The Joint Statement of 27 December 2025 (the Peace Declaration) was predicated on a single, vital mechanism: the Joint Boundary Committee (JBC). The logic is linear and inescapable: the Peace Declaration mandates the "peaceful settlement of disputes through existing mechanisms." The JBC is that mechanism. However, the JBC derives its entire legal authority and mandate from MOU 2000. If Thailand revokes the MOU, it effectively "kills" the JBC. One cannot claim to honor a peace treaty while simultaneously dismantling the only tool agreed upon to maintain that peace. By destroying the engine of the peace agreement, Thailand would be in de facto violation of the Peace Declaration, creating a legal vacuum where technical surveys are replaced by military positioning, a "gray zone" that invites conflict.


The Doctrine of Estoppel and "Bait-and-Switch" Diplomacy

The "Bad Faith" argument is further cemented by the principle of estoppel (preclusion). For over twenty-six years, Thailand has actively engaged in JBC meetings, conducted joint surveys, and consistently represented to the global community that MOU 2000 is the legitimate framework for resolution. By doing so, Thailand has induced Cambodia, and the broader ASEAN Region, to rely on this framework. To suddenly disavow this foundation because of shifting political winds is a "diplomatic bait-and-switch." Under international law, a state cannot benefit from the stability provided by an agreement for decades and then discard it the moment the technical realities of the border conflict with domestic political narratives. Such "blowing hot and cold" is a textbook violation of the principle of Bona Fides that underpins modern interstate relations.


Domestic Politics vs. International Sanctity

Furthermore, attempting to use internal Senate recommendations to override a bilateral treaty violates Article 27 of the VCLT, which stipulates that a state may not invoke its internal law as justification for its failure to perform a treaty. When Bangkok allows domestic rhetoric to dictate its compliance with international obligations, it shifts toward legal exceptionalism. This is the very definition of bad faith: entering into a Peace Declaration in December while holding a "revocation" card in reserve to be played when the diplomatic cost becomes politically inconvenient.

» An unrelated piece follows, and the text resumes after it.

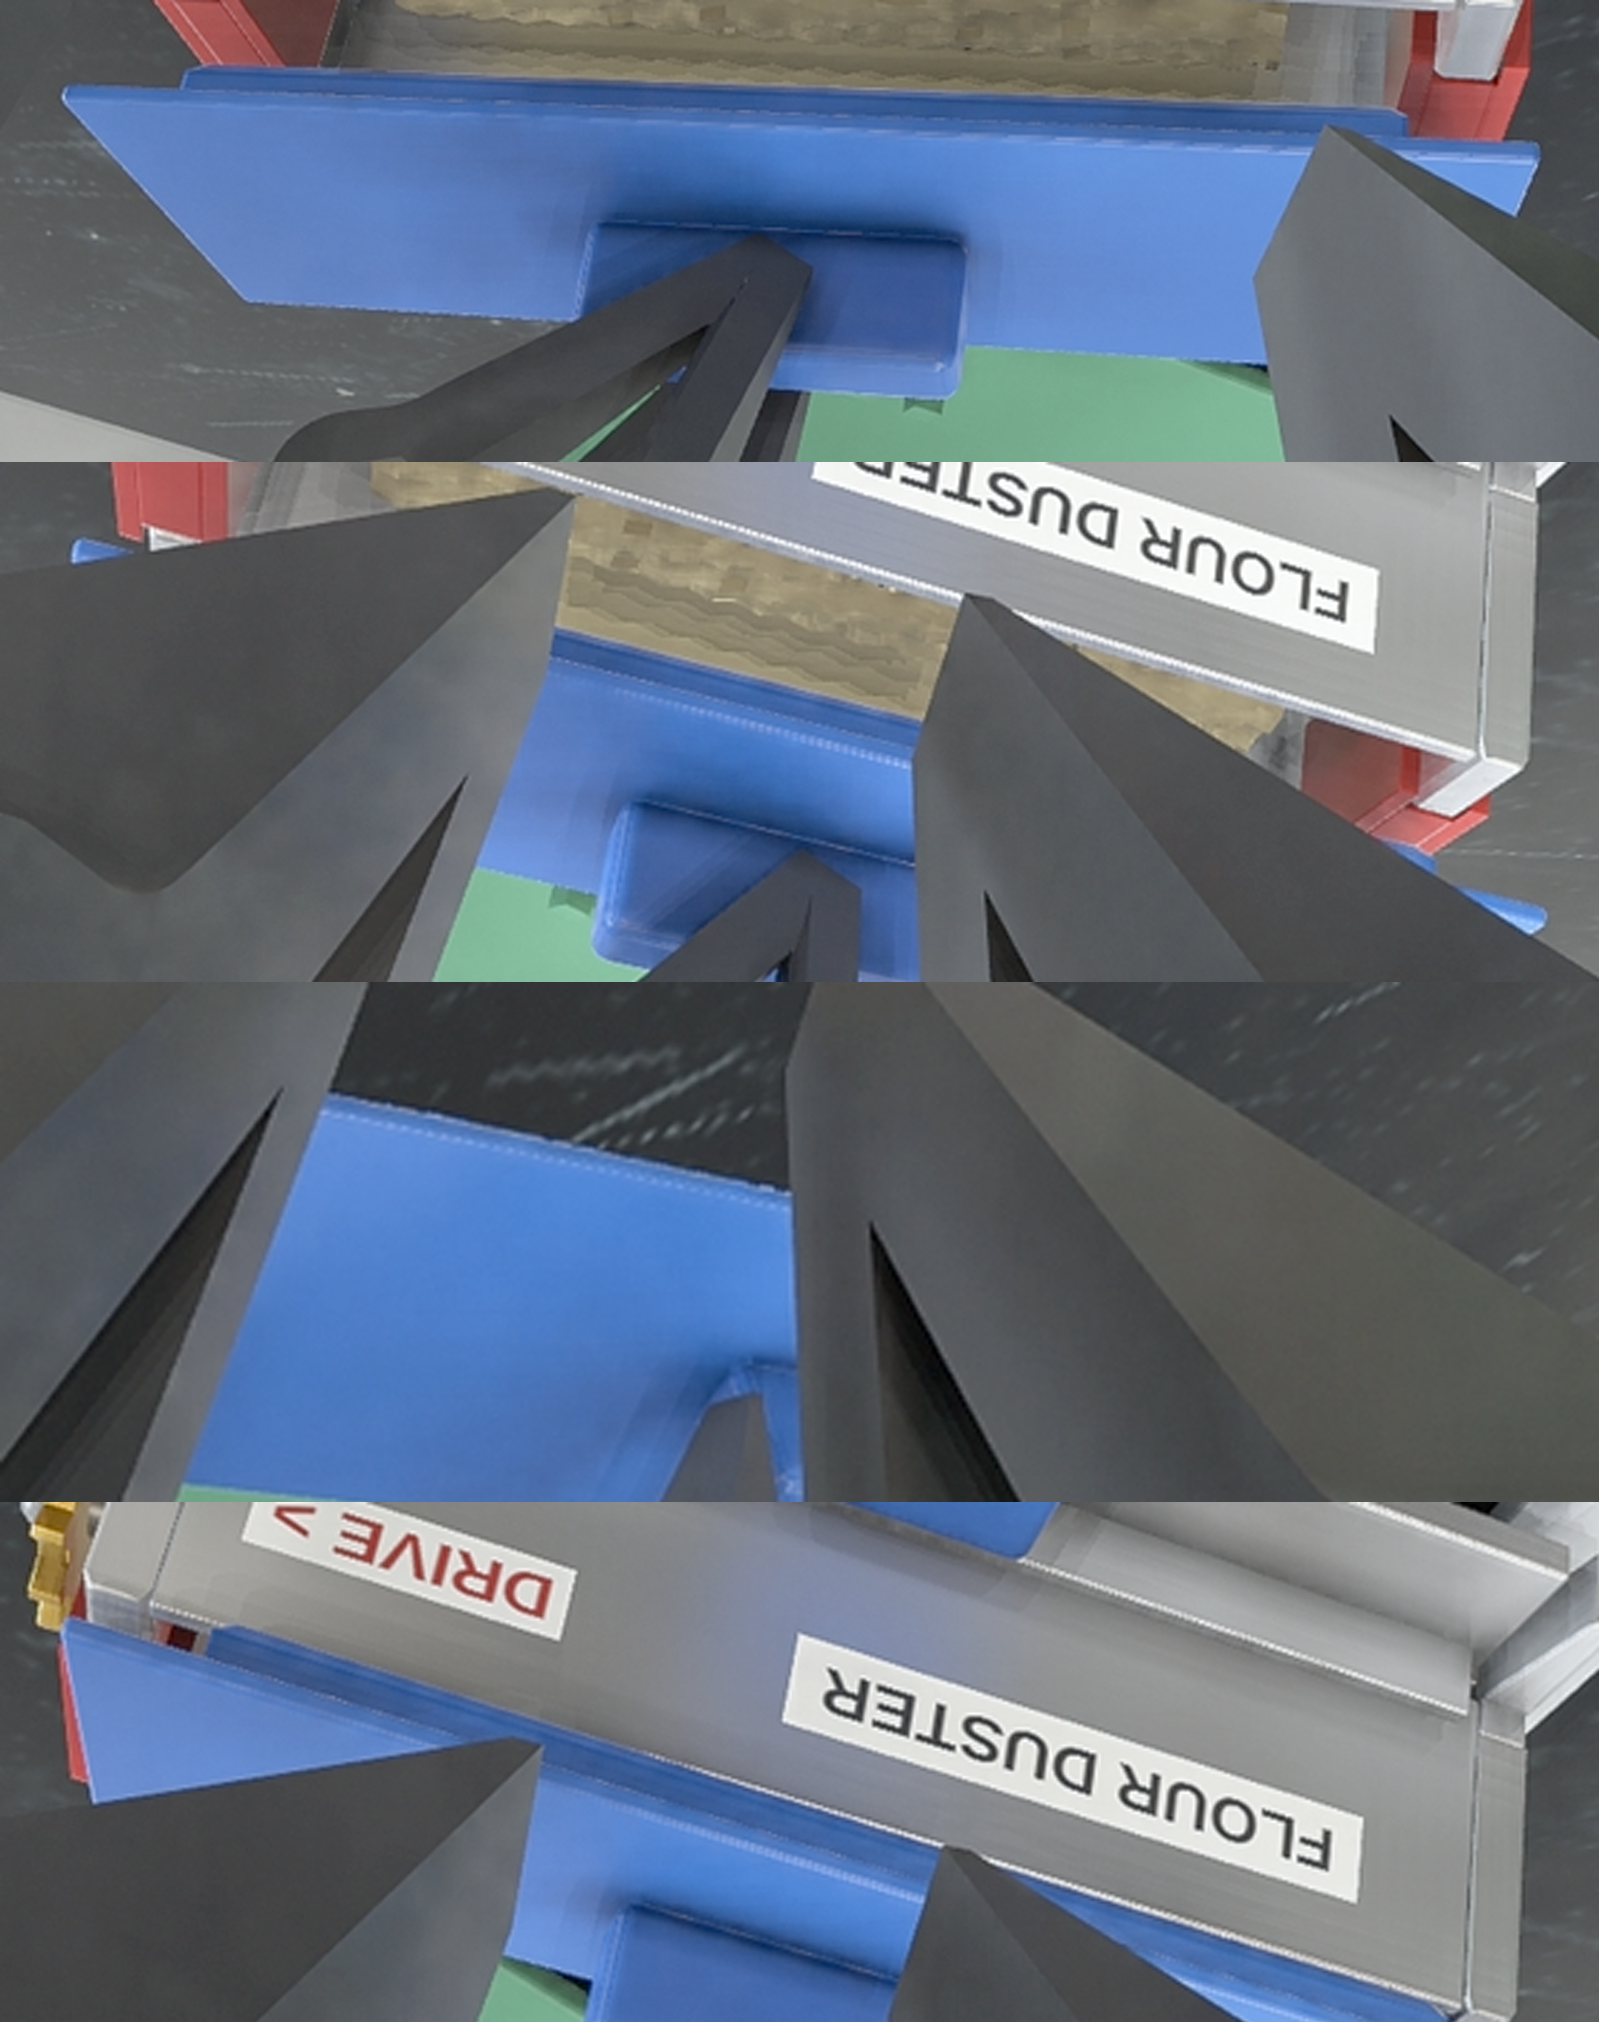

Conclusion: The Law of the Jungle

While Cambodia continues to call for peaceful, diplomatic settlements through the established JBC framework, the movement in Bangkok suggests a preference for the "law of the jungle" 
over the "rule of law." Revoking the MOU does not reset the border to a blank slate; it removes the guardrails that prevent escalation. Thailand must realize that respecting the Peace Declaration is impossible without respecting the MOU that makes it work. To pull the rug out from under the JBC is not an act of sovereignty, it is an act of diplomatic arson.

1 comment:

Anonymous said...

Cambodia's weanesses stemmed from political repression, corruption, online scam, social injustice, plus Ah Roleuy Hun Sen's bad mouth have spontaneously invited the bad ass Thailand to attack Cambodia without any condemnation from the international community.